Lesson 1: Normal distributions

# Qualitative sense of normal distributions

Discussion of how "normal" a distribution might be. Created by Sal Khan.

## Want to join the conversation?

• isnt option d is a discrete distribution, as dates are discrete values?
(33 votes)
• Yes and actually, most likely, b and c are discrete too since salaries usually are counted to the penny.
(However, if you have thousands of dollars as a minimum, the single penny will make almost no difference, so they are almost continuous, while d) is not even close to being continuous, since we're not dealing with timespans of 10000s of years for dollars. Not yet, anyways.)
(32 votes)
• What is the empirical rule?
(14 votes)
• The empirical rule, or the 68-95-99.7 rule, is a rule where almost every value is between three standard deviations of the mean. Find out more in the next video.
(27 votes)
• Umm, what is a normal distribution?
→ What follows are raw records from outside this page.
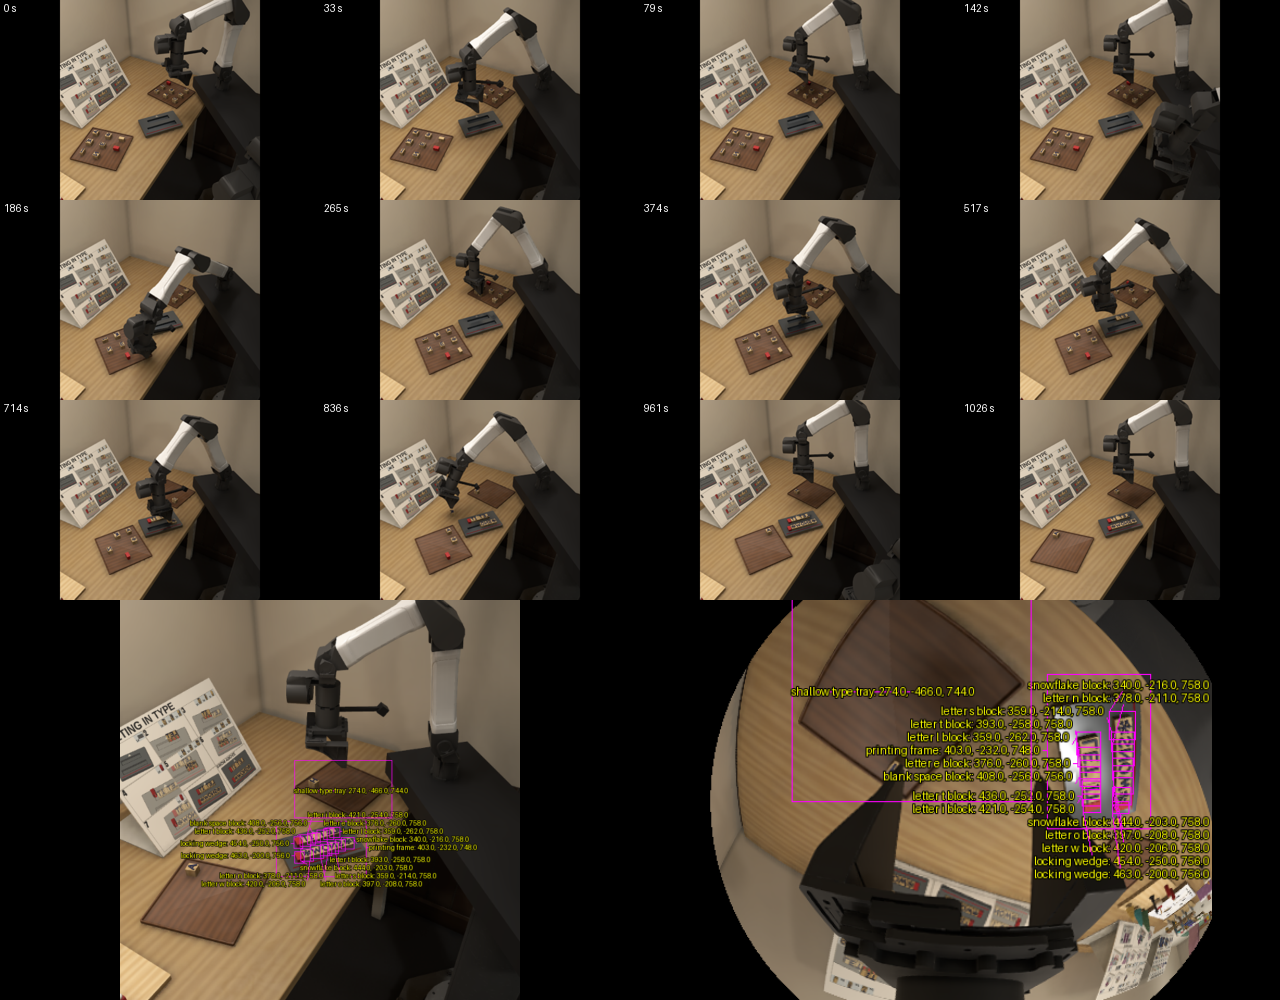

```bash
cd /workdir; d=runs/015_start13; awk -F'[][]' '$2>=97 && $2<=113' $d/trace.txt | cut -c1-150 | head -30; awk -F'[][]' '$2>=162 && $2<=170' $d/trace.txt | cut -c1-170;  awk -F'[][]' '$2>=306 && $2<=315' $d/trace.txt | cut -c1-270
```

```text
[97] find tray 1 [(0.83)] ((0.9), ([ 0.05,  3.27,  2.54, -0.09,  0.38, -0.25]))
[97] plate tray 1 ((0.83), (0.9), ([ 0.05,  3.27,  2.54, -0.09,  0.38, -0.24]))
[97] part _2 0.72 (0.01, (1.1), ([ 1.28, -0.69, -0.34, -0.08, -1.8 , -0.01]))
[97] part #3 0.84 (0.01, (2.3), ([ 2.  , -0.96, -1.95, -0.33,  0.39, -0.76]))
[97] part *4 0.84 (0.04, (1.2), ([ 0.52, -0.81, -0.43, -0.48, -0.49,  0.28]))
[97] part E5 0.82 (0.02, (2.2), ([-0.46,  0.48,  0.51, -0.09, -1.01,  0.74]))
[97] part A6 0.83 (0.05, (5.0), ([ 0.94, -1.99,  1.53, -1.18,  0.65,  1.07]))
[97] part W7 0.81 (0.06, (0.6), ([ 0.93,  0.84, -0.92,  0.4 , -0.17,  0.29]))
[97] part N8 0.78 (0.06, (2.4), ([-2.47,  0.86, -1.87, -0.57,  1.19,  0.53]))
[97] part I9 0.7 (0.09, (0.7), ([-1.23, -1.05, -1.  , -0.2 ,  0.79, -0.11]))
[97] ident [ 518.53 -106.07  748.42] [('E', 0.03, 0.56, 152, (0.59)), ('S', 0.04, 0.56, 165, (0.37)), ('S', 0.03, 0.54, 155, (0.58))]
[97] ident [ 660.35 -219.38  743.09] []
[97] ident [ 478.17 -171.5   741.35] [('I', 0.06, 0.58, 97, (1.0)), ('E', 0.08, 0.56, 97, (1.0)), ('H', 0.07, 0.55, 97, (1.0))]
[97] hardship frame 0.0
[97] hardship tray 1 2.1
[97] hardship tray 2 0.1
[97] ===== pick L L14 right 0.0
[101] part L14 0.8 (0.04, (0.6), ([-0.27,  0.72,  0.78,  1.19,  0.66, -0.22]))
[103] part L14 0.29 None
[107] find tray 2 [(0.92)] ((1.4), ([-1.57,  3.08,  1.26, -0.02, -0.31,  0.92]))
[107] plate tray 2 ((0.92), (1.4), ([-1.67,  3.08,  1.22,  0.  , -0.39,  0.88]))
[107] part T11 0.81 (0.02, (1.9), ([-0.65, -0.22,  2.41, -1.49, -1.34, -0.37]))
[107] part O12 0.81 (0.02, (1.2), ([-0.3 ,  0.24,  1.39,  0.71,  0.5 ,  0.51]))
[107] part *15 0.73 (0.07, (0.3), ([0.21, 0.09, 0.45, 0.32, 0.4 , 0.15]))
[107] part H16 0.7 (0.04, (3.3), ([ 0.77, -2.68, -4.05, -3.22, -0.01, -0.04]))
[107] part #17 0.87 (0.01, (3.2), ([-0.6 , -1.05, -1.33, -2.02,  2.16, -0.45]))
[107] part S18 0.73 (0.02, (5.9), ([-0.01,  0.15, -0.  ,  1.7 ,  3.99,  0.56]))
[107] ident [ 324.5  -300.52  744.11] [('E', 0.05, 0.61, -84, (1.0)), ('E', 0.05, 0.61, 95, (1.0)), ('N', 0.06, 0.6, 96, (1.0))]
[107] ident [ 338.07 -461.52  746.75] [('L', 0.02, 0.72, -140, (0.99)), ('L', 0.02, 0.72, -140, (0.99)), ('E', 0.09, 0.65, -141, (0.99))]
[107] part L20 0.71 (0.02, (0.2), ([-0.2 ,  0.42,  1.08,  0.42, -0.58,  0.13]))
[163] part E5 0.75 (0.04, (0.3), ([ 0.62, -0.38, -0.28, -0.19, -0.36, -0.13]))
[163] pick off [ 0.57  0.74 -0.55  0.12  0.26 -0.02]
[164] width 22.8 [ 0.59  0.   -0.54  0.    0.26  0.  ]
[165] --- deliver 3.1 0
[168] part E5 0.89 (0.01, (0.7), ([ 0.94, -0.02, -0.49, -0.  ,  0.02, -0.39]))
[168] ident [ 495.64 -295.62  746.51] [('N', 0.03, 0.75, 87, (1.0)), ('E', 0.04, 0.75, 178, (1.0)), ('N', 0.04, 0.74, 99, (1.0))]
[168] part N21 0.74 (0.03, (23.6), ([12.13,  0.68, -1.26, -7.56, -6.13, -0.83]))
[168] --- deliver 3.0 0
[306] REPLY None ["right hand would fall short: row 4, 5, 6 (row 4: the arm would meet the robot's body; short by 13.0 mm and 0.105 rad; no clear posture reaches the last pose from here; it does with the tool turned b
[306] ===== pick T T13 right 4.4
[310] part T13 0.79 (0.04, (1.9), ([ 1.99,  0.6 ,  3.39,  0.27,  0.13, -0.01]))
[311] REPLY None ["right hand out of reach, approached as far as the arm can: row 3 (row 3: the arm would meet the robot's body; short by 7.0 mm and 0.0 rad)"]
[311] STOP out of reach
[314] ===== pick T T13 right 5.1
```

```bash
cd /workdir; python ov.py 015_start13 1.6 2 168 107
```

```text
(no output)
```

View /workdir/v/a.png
Didn't see it covered before in this course (or did I miss anything?).
(13 votes)
• it is the symmetric bell-shaped curve
(6 votes)
• Wouldn't scenario (c) would likely look similar to (b) in the sense that CEOs of smaller companies (who are more numerous) likely make under 500k but the distribution would be heavily rightward skewed by outliers who make enormous salaries? It seems intuitive that there would be some power law relation between CEOs and their salaries, so the distribution from a sample of any size would probably highly non-normal even if we ignore the gender gap and the possibility of a bimodal distribution.
(9 votes)
• Well it says in the description '50 CEOs of major companies', so I guess not.
(15 votes)
• I was looking for an introduction to the topic "Normal distributions". Actually, I didn't understand anything from the video. How can you guess by yourself if the distribution goes up or down, I mean It's not even written in the question, so how do you know? Is there any previous video which is an introduction to this topic I might miss it!
(11 votes)
• (9 votes)
• the videos are great but the fact that the content isn't ordered is so much frustrating, you start by exercises and end up by watching the lessons videos waaay after that !! too bad
(8 votes)
• I hope I didn't miss anything in the video, but wouldn't c) and d) be approximate normal distributions? Remember: We are talking about big samples (50 CEOS, 100 pennies) and, according to the Central Limit Theorem, it doesn't matter which distribution a single 'trial' follows, the mean will still approach the normal distribution.
(3 votes)
• The CLT describes the behavior of the sampling distribution of the sample mean. This video appears to be talking about the distribution of the original data, not the distribution of the sample mean. Hence, the sample size dose nothing for us.
(10 votes)

• Wouldn't the graph be left-skewed since it is more on the left?
(2 votes)
• This is a common misconception. Skewed graphs actually mean that the tail is stretched out towards that side, for example, a left skewed graph would have a thin tail towards the left, and most of the points are piled up on the right. There should be a video for this too.
(7 votes)
• What does N(504,111) mean?
(2 votes)
• It usually means a Normal distribution with mean 504 and either variance or standard deviation of 111. Just the notation won't tell us if 111 is the variance or standard deviation, you'd have to look at more of the context.
(3 votes)
• I really don't agree with Sal on problem a.
The graph would not look the way he drew it at all. If we included babies, sure. However, it clearly states the age of the people (High school aged), which would make it hard for that distance to become say .3 inches.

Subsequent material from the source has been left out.